鬼手强行压下体内翻涌的气血,阴测测地笑道:"长老明鉴,此子身怀邪术,刚才那一击分明是魔道手段!老夫身为宗门长辈,不过是出手试探,清理门户罢了。"
"试探?"执法堂长老冷笑一声,目光扫过擂台中央那个深坑,以及坑底生死不知的赵无极,最后落在唐钰那只灰败的手臂上,"在众目睽睽之下偷袭一个力竭的弟子,这也叫试探?"
此时,全场数千名弟子鸦雀无声。所有人都被刚才那惊天动地的一幕震慑住了。
那个平日里默默无闻、受尽冷眼的杂役唐钰,竟然一拳轰碎了外门第一天才赵无极,甚至逼退了筑基后期的鬼手长老!
这简直是颠覆了所有人的认知。
"花里胡哨。"
废墟中,唐钰缓缓抬起头。他眼中的漆黑正在迅速褪去,取而代之的是一如既往的冷漠与疲惫。
他撑着石柱,摇摇晃晃地站了起来。右臂的剧痛钻心刺骨,那是"碎星"带来的反噬——经脉受损,血肉枯竭。

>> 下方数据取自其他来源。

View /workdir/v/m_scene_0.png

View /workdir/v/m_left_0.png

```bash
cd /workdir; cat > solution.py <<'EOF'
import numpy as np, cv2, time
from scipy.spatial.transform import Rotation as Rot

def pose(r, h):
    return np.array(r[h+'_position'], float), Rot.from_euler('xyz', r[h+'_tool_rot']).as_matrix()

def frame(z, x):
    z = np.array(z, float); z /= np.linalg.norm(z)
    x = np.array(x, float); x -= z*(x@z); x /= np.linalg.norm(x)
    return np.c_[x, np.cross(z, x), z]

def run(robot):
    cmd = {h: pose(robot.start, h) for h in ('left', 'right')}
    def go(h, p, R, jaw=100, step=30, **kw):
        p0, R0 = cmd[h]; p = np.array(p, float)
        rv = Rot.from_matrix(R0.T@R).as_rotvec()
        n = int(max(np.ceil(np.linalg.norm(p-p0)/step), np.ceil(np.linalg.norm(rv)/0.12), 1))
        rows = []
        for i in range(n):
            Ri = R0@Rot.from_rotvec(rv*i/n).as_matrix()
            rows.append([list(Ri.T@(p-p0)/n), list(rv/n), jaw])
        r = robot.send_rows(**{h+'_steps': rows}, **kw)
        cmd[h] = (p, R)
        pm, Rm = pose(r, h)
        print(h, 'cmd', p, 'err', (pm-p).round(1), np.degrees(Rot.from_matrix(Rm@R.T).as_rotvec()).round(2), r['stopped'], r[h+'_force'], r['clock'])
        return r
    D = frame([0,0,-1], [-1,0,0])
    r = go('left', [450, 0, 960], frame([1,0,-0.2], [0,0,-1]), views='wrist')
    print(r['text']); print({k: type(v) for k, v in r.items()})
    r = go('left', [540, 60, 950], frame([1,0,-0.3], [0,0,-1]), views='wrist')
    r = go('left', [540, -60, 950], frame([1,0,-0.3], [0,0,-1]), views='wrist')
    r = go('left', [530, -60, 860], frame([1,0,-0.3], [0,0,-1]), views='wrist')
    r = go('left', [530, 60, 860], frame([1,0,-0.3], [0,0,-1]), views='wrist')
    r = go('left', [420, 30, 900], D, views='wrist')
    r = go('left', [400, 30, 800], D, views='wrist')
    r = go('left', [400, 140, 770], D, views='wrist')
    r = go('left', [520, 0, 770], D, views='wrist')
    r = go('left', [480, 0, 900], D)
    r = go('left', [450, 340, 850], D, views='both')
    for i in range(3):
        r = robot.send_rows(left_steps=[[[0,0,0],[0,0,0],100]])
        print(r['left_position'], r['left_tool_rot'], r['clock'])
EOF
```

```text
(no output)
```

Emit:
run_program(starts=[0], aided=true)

但他脸上没有丝毫痛苦之色,反而嘴角勾起一抹嘲弄的弧度。
"鬼手长老,你的狗不行了,你也想上来送死吗?"
此言一出,全场哗然。
鬼手的脸色瞬间变得铁青,眼中杀机毕露。若非执法堂长老在场,他此刻绝对会再次出手,将这个不知天高地厚的小子碎尸万段。
"好!好得很!"鬼手怒极反笑,"唐钰,你很好。希望你出了这青云宗,还能有这般硬气!"
说罢,他深深看了一眼唐钰那只灰败的手臂,似乎记住了什么,随后身形一闪,化作一道黑烟消失在原地。
执法堂长老深深看了唐钰一眼,沉声道:"外门大比,唐钰胜。赵无极重伤,抬下去医治。唐钰,你随我来。"
……
执法堂,刑律殿。
这是一座阴沉压抑的大殿,四周墙壁上挂满了各种刑具,空气中弥漫着一股淡淡的血腥味。
唐钰站在大殿中央,右臂依旧垂着,灰败的色泽已经蔓延到了肩膀。
执法堂长老坐在高台之上,手指轻轻敲击着扶手,目光锐利如刀:"唐钰,你可知罪?"
"不知。"唐钰回答得干脆利落。
"在大比之上暴露底牌,引来长老觊觎;身怀异术,却隐瞒不报。"长老声音低沉,"刚才那一拳,不是青云宗的功法,甚至……不属于这个时代的武道。"
唐钰心中一凛,但面色依旧平静:"弟子只是杂役,为了活命,自学了一些粗浅的锻体法门。至于那一拳,不过是绝境之下的拼命招式罢了。"